German physicist (1861–1928)

Emil Johann Wiechert (26 December 1861 – 19 March 1928) was a German physicist and geophysicist who made many contributions to both fields, including presenting the first verifiable model of a layered structure of the Earth and being among the first to discover the electron. He went on to become the world's first Professor of Geophysics at the University of Göttingen.

==Early years==
Wiechert was born in Tilsit, Province of Prussia, the son of Johann and Emilie Wiechert.
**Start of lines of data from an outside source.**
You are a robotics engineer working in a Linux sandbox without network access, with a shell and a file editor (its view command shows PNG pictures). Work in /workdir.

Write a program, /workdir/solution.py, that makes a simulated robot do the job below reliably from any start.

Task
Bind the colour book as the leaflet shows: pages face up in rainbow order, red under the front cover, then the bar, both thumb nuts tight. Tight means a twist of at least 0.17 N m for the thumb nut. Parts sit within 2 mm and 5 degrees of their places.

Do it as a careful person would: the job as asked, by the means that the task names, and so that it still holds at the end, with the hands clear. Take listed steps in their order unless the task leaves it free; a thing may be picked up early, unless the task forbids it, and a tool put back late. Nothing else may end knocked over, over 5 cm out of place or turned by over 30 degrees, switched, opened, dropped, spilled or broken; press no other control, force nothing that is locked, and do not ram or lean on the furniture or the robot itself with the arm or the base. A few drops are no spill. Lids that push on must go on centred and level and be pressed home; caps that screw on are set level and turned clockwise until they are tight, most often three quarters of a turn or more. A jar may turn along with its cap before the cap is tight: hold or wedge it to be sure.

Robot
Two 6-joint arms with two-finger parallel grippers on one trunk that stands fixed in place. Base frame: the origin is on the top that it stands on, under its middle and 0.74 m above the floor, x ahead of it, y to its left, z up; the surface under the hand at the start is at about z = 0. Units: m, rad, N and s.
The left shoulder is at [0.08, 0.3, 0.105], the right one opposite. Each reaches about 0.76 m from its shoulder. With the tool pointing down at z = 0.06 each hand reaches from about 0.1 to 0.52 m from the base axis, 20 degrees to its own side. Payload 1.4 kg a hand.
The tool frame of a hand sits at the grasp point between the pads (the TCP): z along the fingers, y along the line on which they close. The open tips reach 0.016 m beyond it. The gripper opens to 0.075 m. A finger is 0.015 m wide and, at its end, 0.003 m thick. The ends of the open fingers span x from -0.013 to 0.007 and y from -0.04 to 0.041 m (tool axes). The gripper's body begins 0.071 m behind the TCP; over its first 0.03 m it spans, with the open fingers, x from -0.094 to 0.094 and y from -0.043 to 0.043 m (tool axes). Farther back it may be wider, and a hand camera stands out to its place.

After his father died, his mother, Emilie, moved to Königsberg so that Emil could study at the University of Königsberg. Owing to financial difficulties, he took longer than normal to complete his education and was finally awarded a Ph.D. on 1 February 1889. In October 1890 he received his Habilitation in Physics and by 1896, he had achieved the title of Professor. In 1898, he was appointed to the world's first Chair of Geophysics at the University of Göttingen.

==Career==
Whilst at Königsberg, Wiechert was investigating the nature of X-rays and became one of the first to discover that cathode rays are made up of particle streams. He correctly measured the mass-to-charge ratio of these particles but failed to take the final step and explain that these particles were a new type of elementary particle - the electron. Wiechert was also interested in fields outside of fundamental physics and in 1896, he published the first verifiable model of the Earth's interior as a series of shells. Here he concluded that the difference between the density of the Earth's surface rocks and the mean density of the Earth meant that the Earth must have a heavy iron core. These were the foundations that one of Wiechert's students, Beno Gutenberg, used to discover the three-layered Earth in 1914.

As part of Felix Klein's efforts to re-establish the University of Göttingen as a world leading research centre, Wiechert's tutor, Woldemar Voigt, was lured away from Königsberg and took Wiechert with him. He had initially hoped to become a Professor of theoretical physics but was eventually invited by Klein to found the world's first Institute of Geophysics, becoming the world's first Professor of Geophysics in 1898. He would remain there for the rest of his career, mentoring many students who became world-leading geophysicists and seismologists, including Karl Bernhard Zoeppritz and Beno Gutenberg.

==Contributions and influence==

During his career he made many other important contributions, writing a number of scientific papers, including a pioneering work on how seismic waves propagate through the Earth. He also devised an improved seismograph and created the field of geological prospecting using small, artificially-created earthquakes. Wiechert was also interested in theoretical physics, such as the theory of relativity by Albert Einstein, discussing the role of the luminiferous aether and related questions with Hendrik Antoon Lorentz and others, and contributed to the development of the twin paradox.

He married Helene Ziebarth, a lawyer's daughter, in 1908, but the couple did not have children.

==Awards and honors==
- Corresponding member of the Berlin Academy of Science, 1912.
- The crater Wiechert on the Moon is named after him.